Book Review: Photography Beyond Technique
Book review by Brittany Brock
Photography Beyond Technique: Essays from the F295 on the Informed Use of Alternative and Historical Photographic Processes brings together thoughts from a wide variety of working artists. What I found most interesting about reading this book was comparing the different sentiments that drive these artists to use historic and alternative processes.
In the essay There is No Command Z Robb Kendrick writes,
“The tactile nature of many historic processes gives the creator a connection to a physical object that is forged from passion, sweat and serendipity that cannot be replicated in the digital environment.”
Like many of us, Kendrick is pushed to use historical processes because of how each collodion pour can show the hand of the artist and the labor used to produce a single plate.
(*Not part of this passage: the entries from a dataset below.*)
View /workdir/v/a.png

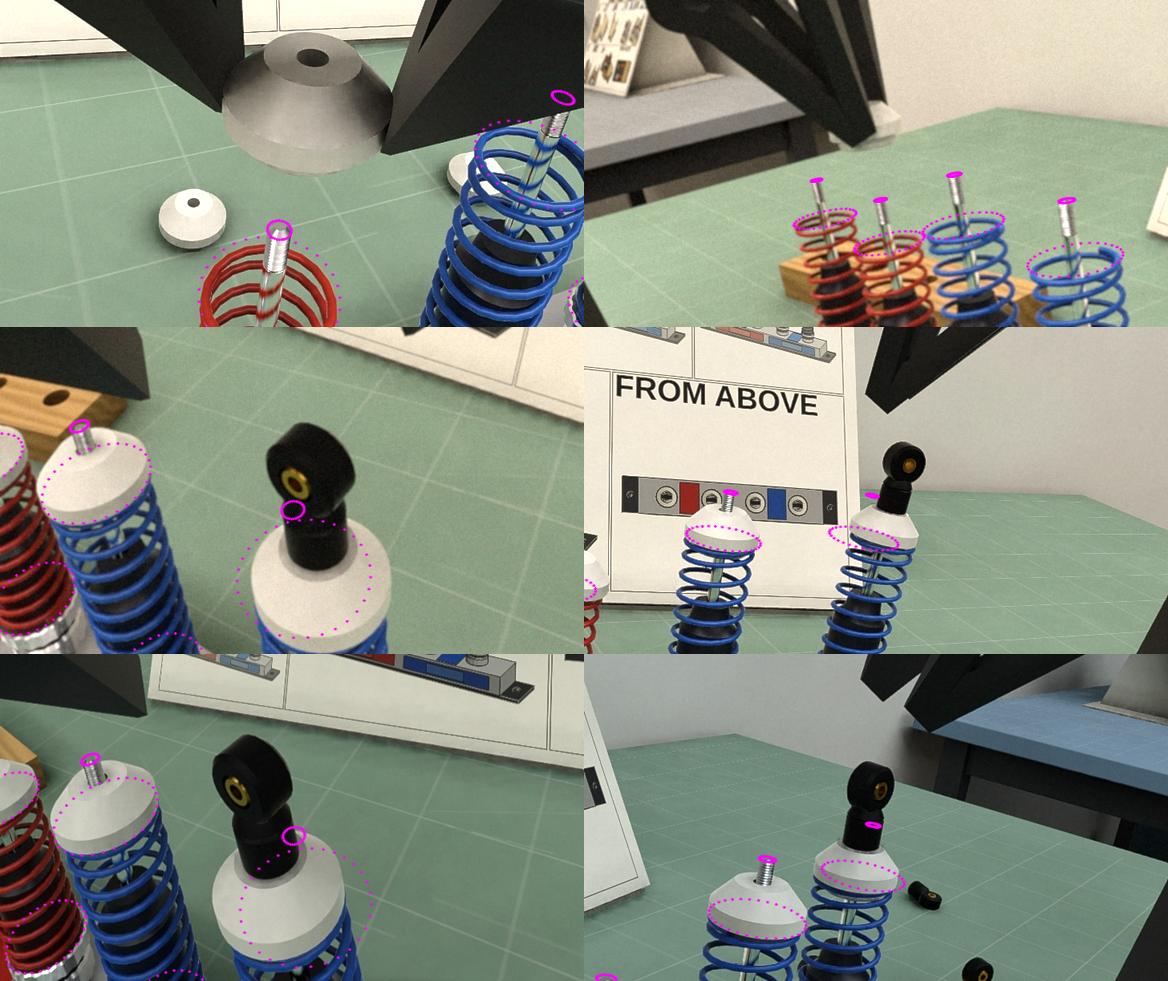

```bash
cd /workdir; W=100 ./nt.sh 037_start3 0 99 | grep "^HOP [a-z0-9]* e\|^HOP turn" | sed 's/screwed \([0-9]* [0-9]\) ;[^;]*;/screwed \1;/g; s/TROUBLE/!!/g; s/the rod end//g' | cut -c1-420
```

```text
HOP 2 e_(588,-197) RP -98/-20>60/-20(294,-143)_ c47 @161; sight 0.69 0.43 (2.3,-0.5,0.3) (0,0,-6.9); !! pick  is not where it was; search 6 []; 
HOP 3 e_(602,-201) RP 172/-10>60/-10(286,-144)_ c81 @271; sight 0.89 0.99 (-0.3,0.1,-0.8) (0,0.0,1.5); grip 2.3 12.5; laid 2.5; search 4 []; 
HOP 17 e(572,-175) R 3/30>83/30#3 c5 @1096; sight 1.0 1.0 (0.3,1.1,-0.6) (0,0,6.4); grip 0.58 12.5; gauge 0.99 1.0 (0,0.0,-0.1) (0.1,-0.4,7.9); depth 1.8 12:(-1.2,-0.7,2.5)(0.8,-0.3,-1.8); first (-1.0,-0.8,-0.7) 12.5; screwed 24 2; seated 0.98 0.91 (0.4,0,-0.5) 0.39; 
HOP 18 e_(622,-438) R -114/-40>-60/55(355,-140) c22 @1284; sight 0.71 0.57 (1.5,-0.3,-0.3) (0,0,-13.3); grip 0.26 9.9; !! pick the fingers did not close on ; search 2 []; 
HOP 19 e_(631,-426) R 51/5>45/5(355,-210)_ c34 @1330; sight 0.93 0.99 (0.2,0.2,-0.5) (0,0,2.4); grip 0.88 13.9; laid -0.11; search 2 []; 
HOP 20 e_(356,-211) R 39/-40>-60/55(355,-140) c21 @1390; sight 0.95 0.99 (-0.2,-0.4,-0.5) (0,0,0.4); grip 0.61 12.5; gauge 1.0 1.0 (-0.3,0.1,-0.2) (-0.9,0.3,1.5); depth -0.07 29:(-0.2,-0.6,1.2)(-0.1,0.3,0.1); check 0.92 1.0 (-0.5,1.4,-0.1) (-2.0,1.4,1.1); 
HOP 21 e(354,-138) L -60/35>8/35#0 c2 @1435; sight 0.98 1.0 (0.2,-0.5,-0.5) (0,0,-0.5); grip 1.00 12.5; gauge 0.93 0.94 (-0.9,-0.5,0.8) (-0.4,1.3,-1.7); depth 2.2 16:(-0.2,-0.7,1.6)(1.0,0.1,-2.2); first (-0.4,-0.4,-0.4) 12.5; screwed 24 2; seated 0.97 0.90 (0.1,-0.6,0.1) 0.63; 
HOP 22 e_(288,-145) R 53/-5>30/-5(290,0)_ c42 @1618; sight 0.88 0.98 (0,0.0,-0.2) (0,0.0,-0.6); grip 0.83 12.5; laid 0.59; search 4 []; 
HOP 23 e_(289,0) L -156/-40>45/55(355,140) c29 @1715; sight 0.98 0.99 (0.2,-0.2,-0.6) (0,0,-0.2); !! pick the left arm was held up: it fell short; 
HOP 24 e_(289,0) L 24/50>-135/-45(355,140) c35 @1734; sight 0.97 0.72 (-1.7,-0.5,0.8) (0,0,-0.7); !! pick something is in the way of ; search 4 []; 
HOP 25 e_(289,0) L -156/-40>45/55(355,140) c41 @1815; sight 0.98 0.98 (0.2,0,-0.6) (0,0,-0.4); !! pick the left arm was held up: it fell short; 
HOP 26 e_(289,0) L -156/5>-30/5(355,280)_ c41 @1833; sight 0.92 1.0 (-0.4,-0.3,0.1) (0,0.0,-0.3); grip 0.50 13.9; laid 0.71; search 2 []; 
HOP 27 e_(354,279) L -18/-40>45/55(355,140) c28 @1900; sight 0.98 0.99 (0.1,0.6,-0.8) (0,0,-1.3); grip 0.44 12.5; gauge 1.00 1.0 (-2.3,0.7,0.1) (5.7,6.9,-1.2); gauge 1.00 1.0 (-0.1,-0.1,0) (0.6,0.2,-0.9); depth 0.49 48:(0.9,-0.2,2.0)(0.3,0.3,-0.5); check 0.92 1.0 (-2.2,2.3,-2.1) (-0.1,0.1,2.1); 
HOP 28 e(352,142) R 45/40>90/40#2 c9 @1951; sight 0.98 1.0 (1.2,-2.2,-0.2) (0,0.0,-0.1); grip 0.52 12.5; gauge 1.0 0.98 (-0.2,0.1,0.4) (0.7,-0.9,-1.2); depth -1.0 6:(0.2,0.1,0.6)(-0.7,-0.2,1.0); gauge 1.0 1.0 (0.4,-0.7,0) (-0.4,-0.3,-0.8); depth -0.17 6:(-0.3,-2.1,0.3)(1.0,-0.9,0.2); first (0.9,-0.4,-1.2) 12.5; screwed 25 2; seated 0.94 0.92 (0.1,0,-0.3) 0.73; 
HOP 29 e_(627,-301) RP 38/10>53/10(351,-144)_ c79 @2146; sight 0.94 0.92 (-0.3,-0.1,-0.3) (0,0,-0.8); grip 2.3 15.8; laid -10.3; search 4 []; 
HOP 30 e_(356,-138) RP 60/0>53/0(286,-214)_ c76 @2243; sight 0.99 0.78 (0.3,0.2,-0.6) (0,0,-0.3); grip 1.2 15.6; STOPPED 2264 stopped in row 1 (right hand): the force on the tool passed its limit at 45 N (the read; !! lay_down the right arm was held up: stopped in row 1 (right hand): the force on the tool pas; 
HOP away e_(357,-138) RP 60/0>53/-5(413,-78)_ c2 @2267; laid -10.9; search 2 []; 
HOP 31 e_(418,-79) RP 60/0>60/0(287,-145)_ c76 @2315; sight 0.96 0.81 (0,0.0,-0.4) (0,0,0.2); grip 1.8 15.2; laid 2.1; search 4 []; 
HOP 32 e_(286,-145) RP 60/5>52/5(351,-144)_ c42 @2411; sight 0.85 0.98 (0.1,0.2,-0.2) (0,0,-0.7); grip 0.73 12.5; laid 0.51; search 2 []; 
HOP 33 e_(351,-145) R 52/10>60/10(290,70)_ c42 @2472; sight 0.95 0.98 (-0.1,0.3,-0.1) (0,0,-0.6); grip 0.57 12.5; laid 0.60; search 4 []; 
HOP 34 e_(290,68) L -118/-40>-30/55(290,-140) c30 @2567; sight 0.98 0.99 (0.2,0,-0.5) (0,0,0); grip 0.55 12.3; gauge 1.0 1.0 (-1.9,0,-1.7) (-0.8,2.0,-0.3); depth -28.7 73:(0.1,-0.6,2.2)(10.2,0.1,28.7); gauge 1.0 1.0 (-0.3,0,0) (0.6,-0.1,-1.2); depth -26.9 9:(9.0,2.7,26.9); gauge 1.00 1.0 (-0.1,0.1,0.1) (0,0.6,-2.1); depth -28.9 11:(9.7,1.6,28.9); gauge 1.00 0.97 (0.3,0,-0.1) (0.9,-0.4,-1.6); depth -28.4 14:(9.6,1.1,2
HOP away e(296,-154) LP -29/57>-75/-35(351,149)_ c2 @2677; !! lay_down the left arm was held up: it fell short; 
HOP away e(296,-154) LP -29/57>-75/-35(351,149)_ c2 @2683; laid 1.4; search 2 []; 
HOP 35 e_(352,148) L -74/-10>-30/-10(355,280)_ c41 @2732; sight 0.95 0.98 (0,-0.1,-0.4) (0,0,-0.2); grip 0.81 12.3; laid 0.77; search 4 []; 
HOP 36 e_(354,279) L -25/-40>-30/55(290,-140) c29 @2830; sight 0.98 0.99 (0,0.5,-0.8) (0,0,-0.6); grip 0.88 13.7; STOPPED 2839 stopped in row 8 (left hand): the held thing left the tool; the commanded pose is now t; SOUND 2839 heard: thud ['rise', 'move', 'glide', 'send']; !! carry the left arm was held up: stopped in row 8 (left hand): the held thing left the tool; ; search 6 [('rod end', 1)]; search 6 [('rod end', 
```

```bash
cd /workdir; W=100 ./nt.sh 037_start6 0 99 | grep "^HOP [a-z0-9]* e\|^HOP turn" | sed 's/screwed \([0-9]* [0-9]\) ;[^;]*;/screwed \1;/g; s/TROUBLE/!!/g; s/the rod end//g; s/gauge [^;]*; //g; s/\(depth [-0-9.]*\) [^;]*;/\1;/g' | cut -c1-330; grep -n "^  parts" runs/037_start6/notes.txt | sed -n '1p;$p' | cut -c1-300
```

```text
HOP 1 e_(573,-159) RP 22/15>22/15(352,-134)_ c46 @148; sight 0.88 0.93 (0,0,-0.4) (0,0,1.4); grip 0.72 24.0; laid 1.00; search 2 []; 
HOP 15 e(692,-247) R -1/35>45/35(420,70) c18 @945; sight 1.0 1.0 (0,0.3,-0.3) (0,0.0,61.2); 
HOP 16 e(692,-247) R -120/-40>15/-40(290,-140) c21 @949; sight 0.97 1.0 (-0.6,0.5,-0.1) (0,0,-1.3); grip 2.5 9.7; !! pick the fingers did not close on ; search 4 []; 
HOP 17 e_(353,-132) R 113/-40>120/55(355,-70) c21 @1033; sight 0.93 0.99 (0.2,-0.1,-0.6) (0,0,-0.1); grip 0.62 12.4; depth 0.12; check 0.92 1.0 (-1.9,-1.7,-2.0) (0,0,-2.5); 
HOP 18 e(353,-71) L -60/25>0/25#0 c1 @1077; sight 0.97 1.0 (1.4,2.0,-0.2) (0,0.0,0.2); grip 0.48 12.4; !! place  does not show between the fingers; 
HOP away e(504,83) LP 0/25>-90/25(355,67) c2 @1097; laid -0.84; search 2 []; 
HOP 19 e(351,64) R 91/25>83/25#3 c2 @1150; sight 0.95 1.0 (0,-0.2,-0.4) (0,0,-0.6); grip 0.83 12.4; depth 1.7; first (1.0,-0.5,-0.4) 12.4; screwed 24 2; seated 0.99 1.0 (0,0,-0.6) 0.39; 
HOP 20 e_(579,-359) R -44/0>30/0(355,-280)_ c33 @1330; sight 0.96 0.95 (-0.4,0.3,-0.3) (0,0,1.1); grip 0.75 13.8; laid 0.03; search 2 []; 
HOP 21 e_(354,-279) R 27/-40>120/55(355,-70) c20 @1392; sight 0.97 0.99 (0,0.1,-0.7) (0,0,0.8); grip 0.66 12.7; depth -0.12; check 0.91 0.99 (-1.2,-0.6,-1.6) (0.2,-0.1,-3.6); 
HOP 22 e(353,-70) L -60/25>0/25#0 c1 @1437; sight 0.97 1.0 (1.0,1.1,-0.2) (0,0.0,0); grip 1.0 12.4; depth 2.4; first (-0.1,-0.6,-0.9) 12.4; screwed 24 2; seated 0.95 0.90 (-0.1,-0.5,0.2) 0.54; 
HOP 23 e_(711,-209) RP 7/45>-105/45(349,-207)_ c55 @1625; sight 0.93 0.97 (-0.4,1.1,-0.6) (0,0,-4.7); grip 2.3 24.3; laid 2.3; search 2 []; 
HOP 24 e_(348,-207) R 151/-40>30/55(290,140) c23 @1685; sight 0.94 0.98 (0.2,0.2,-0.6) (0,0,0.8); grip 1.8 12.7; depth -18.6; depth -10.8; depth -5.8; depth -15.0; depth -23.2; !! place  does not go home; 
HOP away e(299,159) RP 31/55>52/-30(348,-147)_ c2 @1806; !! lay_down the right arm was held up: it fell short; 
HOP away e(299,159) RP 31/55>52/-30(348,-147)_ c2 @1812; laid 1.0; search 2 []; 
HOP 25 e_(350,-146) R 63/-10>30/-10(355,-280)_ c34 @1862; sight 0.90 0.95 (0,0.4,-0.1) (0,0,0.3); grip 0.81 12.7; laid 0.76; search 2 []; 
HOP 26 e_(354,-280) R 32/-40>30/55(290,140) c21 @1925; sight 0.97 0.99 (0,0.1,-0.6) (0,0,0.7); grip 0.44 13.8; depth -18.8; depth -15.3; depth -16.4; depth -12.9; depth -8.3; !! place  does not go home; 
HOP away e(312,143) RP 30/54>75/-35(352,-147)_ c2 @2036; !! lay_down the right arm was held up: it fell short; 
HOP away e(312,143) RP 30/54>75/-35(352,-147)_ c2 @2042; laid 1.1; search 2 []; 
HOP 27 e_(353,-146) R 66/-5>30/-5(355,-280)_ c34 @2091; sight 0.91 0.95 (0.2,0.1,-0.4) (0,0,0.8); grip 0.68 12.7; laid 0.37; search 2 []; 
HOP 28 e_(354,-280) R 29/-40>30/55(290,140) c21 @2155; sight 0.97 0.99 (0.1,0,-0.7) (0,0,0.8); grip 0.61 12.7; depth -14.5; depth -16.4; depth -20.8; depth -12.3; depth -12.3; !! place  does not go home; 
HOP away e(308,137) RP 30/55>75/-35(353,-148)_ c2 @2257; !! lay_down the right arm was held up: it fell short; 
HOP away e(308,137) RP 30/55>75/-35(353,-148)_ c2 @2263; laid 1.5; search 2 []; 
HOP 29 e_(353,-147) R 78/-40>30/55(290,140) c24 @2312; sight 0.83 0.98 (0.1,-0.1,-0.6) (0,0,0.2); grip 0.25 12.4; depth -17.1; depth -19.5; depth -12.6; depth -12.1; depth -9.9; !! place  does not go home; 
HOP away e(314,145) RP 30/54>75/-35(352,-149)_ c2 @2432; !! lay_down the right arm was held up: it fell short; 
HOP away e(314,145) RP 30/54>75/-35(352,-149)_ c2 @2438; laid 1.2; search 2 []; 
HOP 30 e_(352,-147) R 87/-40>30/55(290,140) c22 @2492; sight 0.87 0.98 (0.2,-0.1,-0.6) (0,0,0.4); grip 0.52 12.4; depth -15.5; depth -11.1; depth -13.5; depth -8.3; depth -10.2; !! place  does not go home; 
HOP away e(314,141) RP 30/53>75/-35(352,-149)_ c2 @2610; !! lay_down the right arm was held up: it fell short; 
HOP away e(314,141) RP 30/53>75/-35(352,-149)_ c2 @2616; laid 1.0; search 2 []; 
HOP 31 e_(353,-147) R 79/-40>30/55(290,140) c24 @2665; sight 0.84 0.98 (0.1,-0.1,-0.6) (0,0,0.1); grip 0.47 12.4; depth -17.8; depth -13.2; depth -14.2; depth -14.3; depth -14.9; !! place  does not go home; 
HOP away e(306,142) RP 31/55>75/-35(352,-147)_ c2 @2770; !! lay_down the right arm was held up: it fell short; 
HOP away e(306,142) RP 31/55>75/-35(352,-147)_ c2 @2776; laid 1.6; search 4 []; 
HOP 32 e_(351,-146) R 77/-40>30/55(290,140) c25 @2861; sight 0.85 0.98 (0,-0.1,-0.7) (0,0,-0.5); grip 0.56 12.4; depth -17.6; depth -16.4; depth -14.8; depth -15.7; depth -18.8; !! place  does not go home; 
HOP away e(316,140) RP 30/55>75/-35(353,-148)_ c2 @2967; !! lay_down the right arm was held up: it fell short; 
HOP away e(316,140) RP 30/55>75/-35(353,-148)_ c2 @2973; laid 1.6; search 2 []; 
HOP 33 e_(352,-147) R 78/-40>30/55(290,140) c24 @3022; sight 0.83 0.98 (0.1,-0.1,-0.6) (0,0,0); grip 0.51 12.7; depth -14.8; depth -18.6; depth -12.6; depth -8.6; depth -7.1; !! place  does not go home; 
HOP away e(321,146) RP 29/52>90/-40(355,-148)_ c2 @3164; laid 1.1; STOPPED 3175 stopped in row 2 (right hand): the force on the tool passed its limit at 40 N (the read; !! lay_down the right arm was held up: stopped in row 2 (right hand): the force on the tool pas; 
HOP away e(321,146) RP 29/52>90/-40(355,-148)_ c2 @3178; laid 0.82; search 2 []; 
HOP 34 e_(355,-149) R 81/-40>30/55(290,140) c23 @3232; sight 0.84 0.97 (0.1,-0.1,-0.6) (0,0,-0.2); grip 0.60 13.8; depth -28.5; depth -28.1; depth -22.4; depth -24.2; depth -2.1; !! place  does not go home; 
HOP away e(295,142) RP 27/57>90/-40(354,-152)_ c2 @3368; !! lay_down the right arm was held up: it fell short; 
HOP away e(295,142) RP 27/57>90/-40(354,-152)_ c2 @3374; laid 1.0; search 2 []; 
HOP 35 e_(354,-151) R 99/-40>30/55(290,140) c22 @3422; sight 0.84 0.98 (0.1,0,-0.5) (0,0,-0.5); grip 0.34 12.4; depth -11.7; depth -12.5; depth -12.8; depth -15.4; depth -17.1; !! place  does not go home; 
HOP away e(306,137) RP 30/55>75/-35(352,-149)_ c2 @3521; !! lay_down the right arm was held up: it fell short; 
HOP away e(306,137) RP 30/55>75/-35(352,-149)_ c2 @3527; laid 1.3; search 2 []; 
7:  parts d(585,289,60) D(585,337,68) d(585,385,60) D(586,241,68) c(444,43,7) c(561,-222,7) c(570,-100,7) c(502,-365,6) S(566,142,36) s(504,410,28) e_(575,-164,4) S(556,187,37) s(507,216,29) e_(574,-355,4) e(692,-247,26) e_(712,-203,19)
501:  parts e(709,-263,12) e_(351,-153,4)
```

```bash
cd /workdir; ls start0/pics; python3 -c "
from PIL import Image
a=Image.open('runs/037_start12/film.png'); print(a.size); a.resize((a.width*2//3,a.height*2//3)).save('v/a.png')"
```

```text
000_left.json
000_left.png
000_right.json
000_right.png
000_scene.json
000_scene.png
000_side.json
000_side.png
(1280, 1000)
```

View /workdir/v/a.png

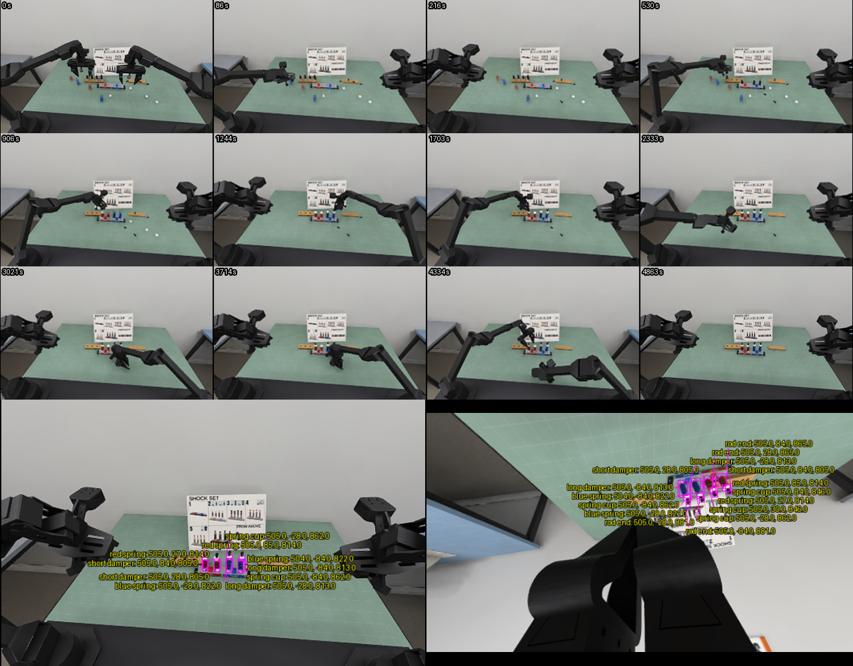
But, the handmade quality of the final image does not drive all of the artists represented by this book. Sometimes it’s the conversation that happens between digital photographic and historic processes, or the dream-like quality of a long exposure, or, for others like Jo Babcock, it is in the construction of the actual picture-making device that drives the work.
Babcock has created over one thousand simple cameras out of materials varying from paint cans to vehicles. In Babcock’s eloquent essay he states,
“Such a direct photographic approach fills me with an awe and fascination that I imagine must have captured the early phototropic pioneers.”
In addition to the explanations offered by each artist as to why he or she is drawn to use historic and alternative photographic processes, this collection of essays is also full of historic information about different processes and their lineage. A portion of Alan Greene’s essay Imaginary Whole-Plates or, Notes Towards the Reinvention of Photography examines the origins of photography starting with the sun’s ability to patina wood or change the color of leaves, then continues onto historic dyeing methods that produced purple cloth with the help of a yellow light sensitive liquid collected from mollusks mixed with salt water.
While some artists enjoy historic processes because they can transform a photograph into a relic, others are drawn to the sense of wonder that capturing an image can create, and then there are those are who find the intersection between art and science irresistible. Photography Beyond Technique: Essays from the F295 on the Informed Use of Alternative and Historical Photographic Processes is a strong collection of essays because it showcases so many diverse perspectives.